Even this rule was not inflexible and the government seem to have reserved the right to promote Inspectors in Special cases in spite of the age limit imposed by it. The impugned rule has been framed by the Governor in exercise of the power conferred by the proviso to Art. 309 of the constitution read with the relevant provisions of the Police Acts operating in the different areas empowering the government of the state to frame rules for the purpose. Mr. Datar for the petitioner has submitted that the rules of recruitment framed under the different Police enactments are laws operating in the areas within the definition of Art. 13 of the Constitution and that by virtue of Art. 313 all the laws in force immediately before the commencement of the Constitution and applicable to any service or post which continues to exist after the commencement of the Constitution as an all-India service or as service or post under the Union or a state shall continue in force so far as consistent with the provisions of the Constitution, until other provision is made in that behalf. This submission has to be held. As laid down by the Supreme Court in State of Uttar Pradesh v. Babu Ram, : 1961CriLJ773 :

'...... the Police Act and the Police Regulations, made in exercise of the powers conferred on the Government under the Act, which were preserved under Section 243 of the Government of India Act, 1935, continue to be in force after the constitution so far as they are consistent with the provisions of the Constitution.'

(12) Since we are of the opinion that the rules have the force of law, they will continue to operate until they are superseded after the reorganisation by the rules framed by the Governor. The Governor's powers to frame rules regulating the terms and conditions of service applicable to the different services allotted to the new State of Mysore in exercise of his powers under the proviso to Art. 309 of the Constitution cannot be disputed; but the only restriction imposed by sub-section (7) of S. 115 of the States Reorganisation Act is that for the valid operation of the rule which adversely affects a public servant falling either under sub-section (1) or sub-section (2) of Section 115, the consent of the Central Government prior to its promulgation is necessary.

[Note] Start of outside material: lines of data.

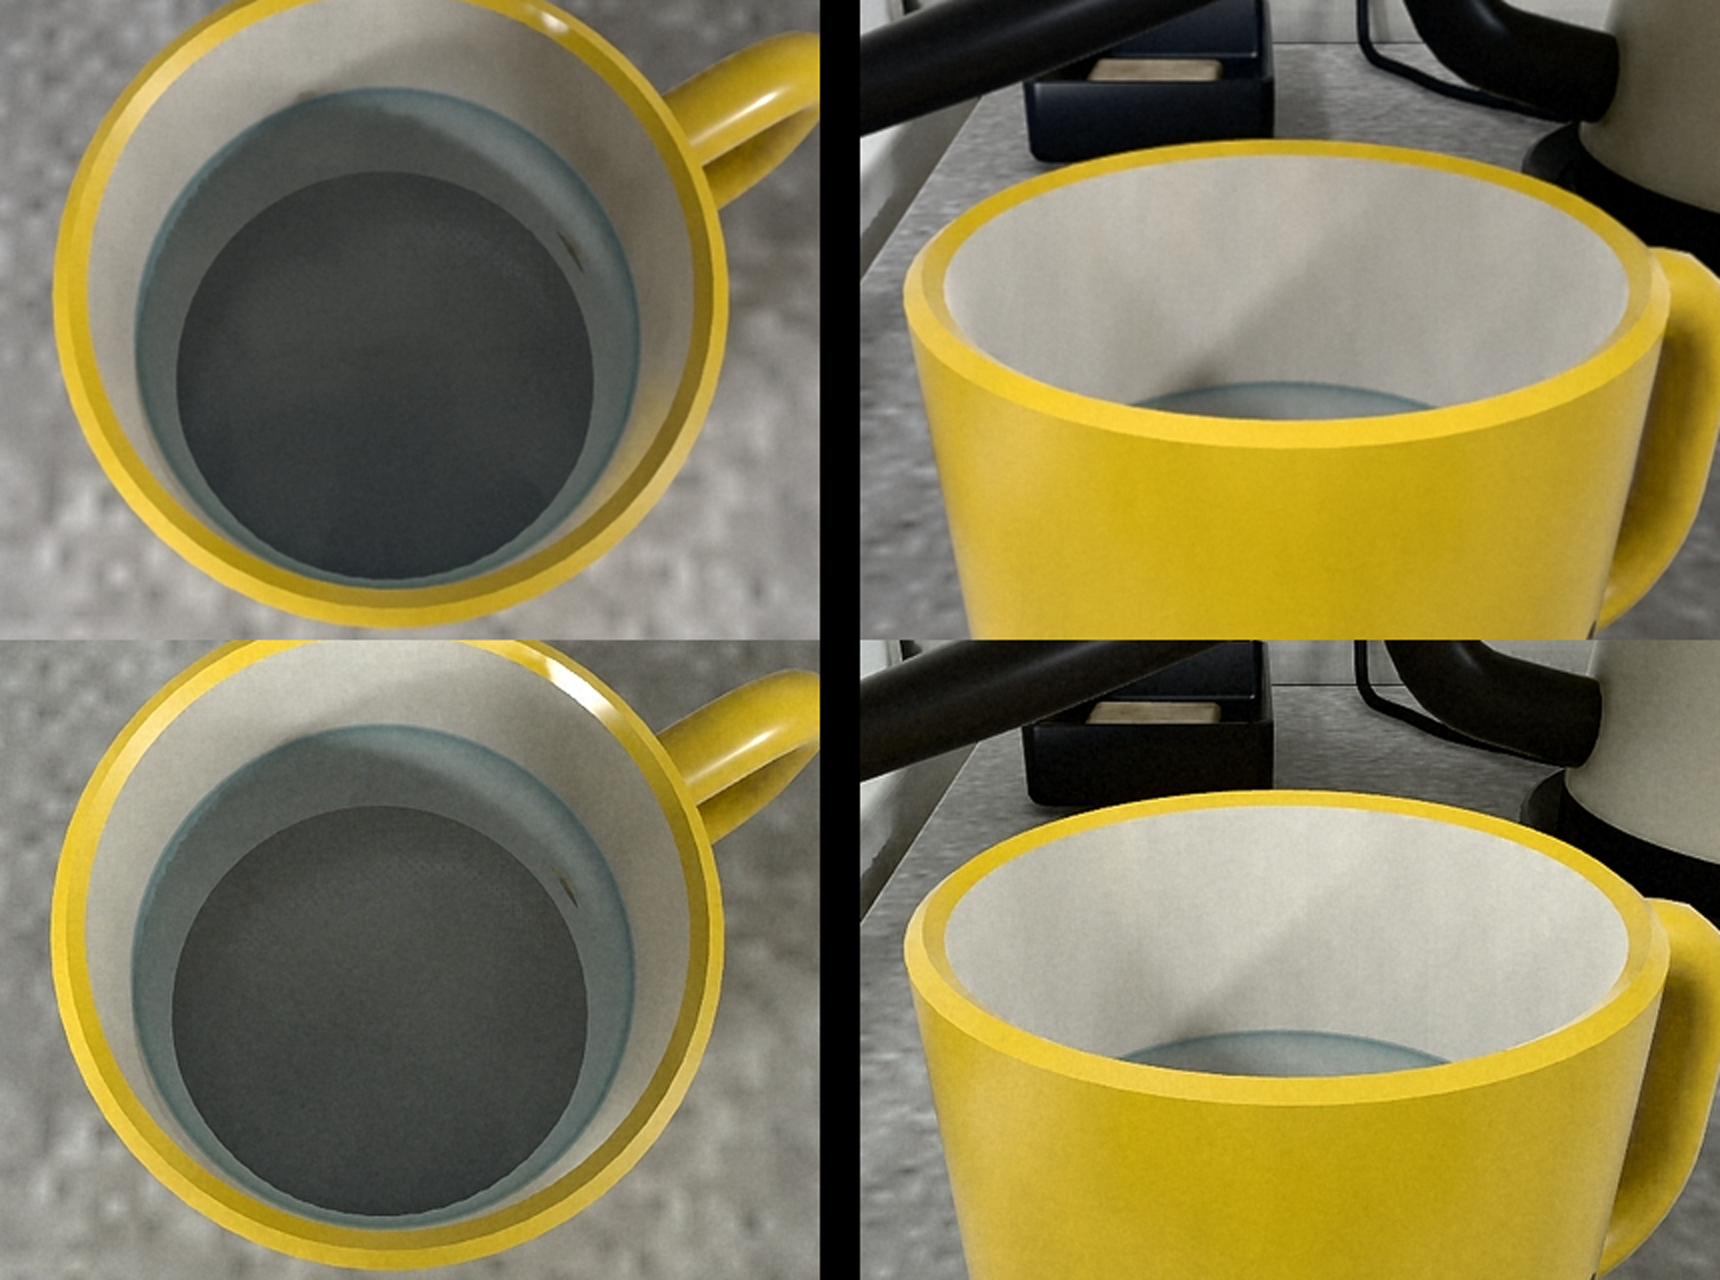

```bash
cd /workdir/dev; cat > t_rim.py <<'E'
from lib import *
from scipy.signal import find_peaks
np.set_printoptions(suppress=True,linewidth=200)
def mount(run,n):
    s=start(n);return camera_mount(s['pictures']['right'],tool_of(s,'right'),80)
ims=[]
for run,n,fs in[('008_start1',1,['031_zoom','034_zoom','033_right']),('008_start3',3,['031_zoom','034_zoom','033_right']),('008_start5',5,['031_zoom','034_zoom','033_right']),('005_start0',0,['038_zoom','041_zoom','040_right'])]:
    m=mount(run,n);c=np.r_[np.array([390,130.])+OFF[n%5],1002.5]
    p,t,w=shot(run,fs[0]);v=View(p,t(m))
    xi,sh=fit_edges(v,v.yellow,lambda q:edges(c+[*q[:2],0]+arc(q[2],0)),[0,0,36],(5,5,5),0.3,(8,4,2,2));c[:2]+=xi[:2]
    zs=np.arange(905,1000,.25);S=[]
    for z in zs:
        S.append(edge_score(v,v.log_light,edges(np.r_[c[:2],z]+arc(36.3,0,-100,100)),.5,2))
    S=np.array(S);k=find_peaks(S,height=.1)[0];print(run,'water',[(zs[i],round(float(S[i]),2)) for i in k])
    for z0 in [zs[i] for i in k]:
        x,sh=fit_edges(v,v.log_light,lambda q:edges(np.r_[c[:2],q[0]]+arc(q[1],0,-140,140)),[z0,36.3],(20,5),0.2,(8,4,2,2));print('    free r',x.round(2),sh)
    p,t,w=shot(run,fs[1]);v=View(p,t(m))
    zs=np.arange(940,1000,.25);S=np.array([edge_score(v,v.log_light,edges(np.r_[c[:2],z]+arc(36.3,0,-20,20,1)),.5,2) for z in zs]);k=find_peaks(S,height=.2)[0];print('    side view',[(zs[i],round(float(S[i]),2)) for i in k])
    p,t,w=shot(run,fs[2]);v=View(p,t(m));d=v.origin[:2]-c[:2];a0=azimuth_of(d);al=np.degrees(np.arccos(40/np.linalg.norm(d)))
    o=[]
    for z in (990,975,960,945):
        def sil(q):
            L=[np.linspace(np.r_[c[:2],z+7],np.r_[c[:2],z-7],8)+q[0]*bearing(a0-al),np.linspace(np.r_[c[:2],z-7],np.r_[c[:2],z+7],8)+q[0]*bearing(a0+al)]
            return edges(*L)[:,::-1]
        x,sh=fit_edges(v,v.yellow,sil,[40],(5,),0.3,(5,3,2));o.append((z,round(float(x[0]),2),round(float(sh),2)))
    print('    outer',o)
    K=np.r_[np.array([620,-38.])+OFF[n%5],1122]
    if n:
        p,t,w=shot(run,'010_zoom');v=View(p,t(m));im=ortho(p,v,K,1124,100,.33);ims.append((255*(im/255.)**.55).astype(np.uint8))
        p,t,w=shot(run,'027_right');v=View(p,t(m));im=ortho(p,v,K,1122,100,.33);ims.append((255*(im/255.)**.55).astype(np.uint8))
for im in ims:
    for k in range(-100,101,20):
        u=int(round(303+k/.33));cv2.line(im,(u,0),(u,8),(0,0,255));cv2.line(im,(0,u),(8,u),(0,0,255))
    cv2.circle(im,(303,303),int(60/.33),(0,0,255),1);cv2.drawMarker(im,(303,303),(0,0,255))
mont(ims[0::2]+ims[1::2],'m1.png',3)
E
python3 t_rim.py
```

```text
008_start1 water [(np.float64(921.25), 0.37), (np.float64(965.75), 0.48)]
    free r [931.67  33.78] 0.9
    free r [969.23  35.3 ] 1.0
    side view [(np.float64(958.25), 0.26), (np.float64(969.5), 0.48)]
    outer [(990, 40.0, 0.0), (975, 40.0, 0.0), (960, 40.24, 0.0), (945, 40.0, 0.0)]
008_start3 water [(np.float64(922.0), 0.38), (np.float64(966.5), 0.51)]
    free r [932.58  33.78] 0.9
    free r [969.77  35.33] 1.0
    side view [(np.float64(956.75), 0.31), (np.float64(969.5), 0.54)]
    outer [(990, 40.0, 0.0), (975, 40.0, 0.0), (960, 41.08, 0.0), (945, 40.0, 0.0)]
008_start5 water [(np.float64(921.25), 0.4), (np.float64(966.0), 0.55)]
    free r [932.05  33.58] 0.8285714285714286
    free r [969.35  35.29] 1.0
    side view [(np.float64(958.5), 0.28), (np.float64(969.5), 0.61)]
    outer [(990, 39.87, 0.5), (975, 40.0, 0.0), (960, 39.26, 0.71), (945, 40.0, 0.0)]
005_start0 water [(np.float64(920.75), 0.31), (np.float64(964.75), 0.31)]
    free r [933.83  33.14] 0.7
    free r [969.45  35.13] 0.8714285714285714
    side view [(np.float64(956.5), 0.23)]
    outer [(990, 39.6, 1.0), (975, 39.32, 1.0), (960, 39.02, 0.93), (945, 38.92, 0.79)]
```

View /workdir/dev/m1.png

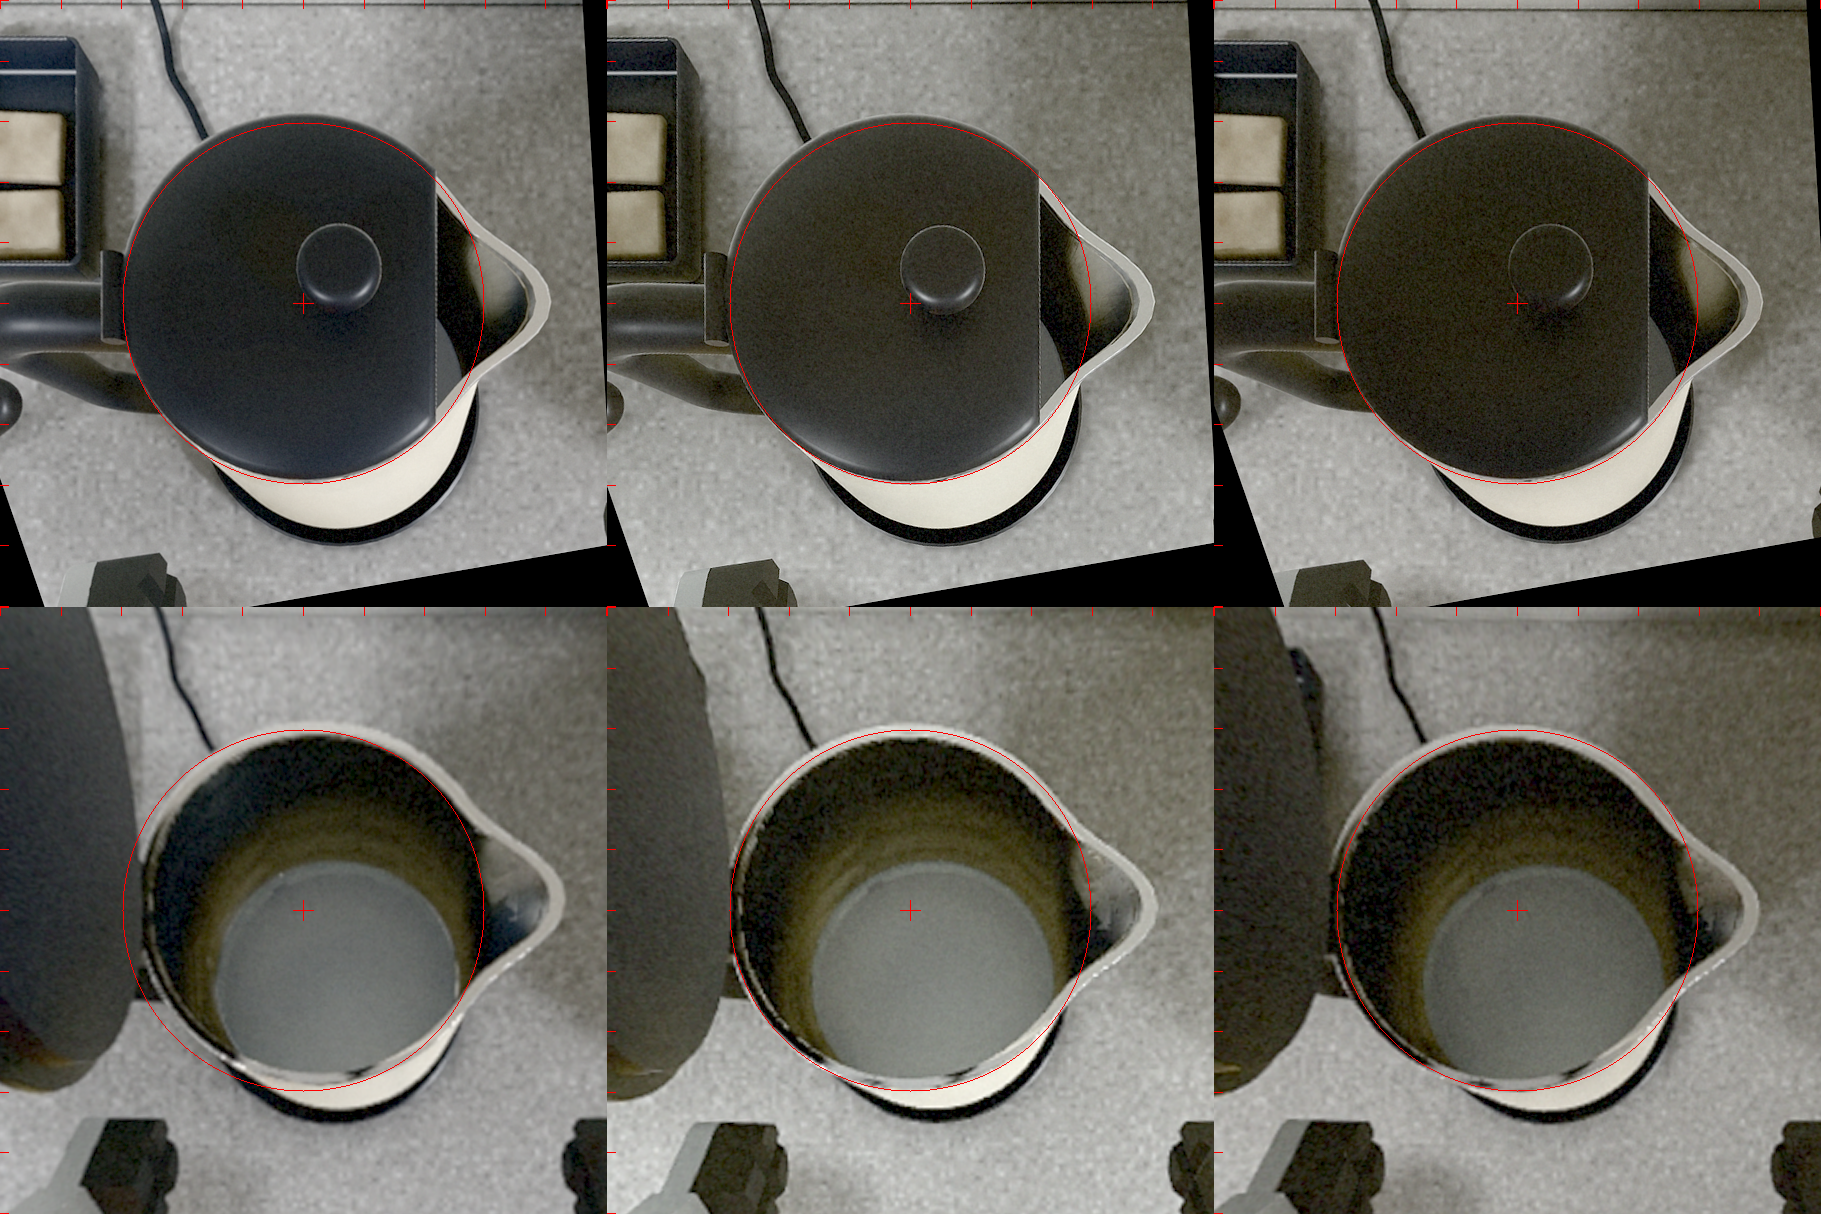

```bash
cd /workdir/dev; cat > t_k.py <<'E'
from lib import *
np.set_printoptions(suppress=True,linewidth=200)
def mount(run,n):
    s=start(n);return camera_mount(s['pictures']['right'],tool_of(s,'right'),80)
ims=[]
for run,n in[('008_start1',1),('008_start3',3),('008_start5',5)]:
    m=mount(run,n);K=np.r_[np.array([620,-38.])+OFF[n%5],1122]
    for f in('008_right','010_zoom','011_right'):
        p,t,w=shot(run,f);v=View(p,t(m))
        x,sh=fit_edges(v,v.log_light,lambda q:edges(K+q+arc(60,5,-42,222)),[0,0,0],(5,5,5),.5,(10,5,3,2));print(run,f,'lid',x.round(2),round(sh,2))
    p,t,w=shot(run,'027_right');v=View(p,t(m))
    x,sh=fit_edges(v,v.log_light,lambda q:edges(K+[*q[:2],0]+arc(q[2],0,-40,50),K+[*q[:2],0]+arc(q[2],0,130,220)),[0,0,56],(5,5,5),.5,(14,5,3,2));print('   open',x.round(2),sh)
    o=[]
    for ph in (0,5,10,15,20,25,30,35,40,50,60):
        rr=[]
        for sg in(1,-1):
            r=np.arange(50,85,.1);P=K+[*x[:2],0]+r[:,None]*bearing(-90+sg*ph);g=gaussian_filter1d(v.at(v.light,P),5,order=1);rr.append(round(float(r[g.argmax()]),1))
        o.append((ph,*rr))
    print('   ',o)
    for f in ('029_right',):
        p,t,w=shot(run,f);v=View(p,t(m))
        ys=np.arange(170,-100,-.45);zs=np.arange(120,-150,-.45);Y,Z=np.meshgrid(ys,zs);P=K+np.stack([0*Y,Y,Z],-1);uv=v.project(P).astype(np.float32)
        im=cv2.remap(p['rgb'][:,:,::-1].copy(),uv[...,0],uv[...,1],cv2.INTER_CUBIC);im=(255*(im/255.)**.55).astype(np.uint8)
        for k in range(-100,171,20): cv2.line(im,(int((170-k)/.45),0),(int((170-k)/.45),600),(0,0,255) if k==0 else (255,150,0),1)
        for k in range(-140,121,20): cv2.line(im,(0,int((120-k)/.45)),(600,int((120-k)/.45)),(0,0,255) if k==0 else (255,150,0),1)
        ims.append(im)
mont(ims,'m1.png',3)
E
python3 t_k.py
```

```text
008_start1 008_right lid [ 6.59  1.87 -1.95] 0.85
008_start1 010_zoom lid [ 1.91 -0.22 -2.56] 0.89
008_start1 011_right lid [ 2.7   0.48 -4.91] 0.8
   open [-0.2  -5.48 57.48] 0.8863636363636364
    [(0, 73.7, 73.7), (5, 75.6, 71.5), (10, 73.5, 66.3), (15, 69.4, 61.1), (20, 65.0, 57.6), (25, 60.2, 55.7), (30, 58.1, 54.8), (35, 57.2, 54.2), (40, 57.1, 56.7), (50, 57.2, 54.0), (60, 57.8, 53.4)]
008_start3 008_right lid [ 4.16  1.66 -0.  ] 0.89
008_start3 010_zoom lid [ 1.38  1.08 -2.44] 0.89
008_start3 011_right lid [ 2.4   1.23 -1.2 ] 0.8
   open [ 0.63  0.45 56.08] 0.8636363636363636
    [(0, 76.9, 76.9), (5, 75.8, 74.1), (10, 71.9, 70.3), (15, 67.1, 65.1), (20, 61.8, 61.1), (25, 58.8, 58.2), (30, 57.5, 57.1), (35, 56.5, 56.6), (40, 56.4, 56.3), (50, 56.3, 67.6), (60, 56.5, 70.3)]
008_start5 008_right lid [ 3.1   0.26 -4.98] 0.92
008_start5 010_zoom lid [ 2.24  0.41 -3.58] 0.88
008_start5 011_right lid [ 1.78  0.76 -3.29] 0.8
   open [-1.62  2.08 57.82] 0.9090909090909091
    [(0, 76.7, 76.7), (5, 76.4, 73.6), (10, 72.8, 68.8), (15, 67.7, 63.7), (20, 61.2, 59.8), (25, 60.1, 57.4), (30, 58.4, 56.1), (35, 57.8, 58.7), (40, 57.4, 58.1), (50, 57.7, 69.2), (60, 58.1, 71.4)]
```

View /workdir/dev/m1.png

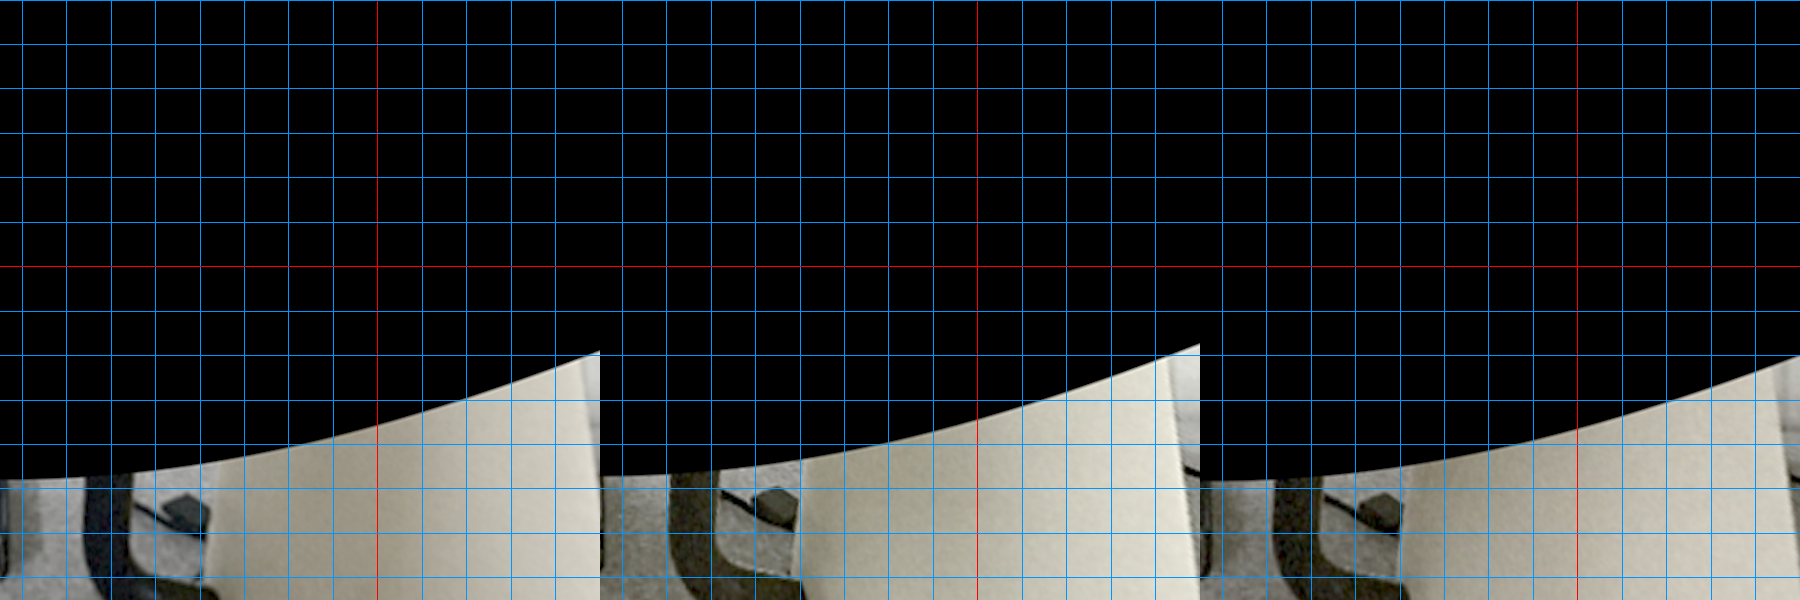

(13) An identical question came up for consideration before the Supreme Court in the State of Rajasthan v. Ram Saran Civil Appeal No. 453 of 1962, D/- 10-4-1963: : (1965)ILLJ103SC . There, Ram Saran had been appointed a Constable in 1947 in the Ajmer District Police Force. Two years later, he was promoted to the rank of Head Constable and was confirmed in that post. On 29th June, 1956, he was appointed to officiate as Sub-Inspector. As a result of the reorganisation of States the former State of Ajmer was merged in the State of Rajasthan and a formal order appointing him as officiating Sub-Inspector in the Rajasthan State Police Force was passed on 1-11-1956. On 6th April 1957 he was reverted to his substantive post of Head Constable and he filed the writ petition before the High Court complaining that his reversion to his substantive post was in effect an order of supersession as there were some juniors in that new State who were still Officiating as Sub-Inspectors. In support of his contention, he relied upon a Standing Order (No. 46) issued by the Inspector-General of Police of Ajmer in 1949 which provided for preference being given to persons on the approved list in making Officiating promotions. In considering how far the petitioner could rest his claim on the Standing Order, their Lordships addressed themselves to the question whether that Standing Order had

'any legal efficacy as a service condition'.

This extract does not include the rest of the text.